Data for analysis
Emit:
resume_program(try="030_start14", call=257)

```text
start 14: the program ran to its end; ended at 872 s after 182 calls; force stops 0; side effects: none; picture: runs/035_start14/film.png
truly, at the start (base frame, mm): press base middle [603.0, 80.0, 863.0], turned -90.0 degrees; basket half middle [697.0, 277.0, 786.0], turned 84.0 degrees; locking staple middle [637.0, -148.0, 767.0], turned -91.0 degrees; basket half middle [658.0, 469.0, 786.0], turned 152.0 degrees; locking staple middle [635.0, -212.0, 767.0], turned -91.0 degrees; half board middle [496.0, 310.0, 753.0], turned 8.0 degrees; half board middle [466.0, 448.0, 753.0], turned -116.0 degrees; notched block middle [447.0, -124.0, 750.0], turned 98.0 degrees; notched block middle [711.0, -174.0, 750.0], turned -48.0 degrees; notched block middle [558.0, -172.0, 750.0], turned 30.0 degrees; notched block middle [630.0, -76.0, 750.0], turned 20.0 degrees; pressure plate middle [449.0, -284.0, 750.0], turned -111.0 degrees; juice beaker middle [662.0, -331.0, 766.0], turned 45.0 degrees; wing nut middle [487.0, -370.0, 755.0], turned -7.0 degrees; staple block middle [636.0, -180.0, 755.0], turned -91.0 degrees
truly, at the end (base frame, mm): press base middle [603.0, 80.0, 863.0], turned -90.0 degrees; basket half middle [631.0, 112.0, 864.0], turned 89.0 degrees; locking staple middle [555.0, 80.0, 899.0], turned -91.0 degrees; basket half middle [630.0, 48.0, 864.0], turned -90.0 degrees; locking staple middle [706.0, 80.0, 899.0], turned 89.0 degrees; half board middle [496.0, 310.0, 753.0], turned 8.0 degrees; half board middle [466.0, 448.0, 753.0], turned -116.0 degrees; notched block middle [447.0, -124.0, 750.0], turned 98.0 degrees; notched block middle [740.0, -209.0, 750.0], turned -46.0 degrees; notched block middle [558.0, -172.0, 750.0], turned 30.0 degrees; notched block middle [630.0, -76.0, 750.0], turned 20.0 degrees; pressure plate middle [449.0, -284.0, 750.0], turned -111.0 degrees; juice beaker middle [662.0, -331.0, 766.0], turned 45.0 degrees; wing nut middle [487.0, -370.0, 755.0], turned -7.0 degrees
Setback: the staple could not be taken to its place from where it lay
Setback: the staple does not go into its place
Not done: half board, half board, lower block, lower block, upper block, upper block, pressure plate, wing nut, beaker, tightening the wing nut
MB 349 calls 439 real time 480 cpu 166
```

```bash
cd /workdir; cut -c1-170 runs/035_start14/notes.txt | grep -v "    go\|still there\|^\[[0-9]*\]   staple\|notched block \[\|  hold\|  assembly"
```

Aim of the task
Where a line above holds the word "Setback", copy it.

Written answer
Setback: the staple could not be taken to its place from where it lay
Setback: the staple does not go into its place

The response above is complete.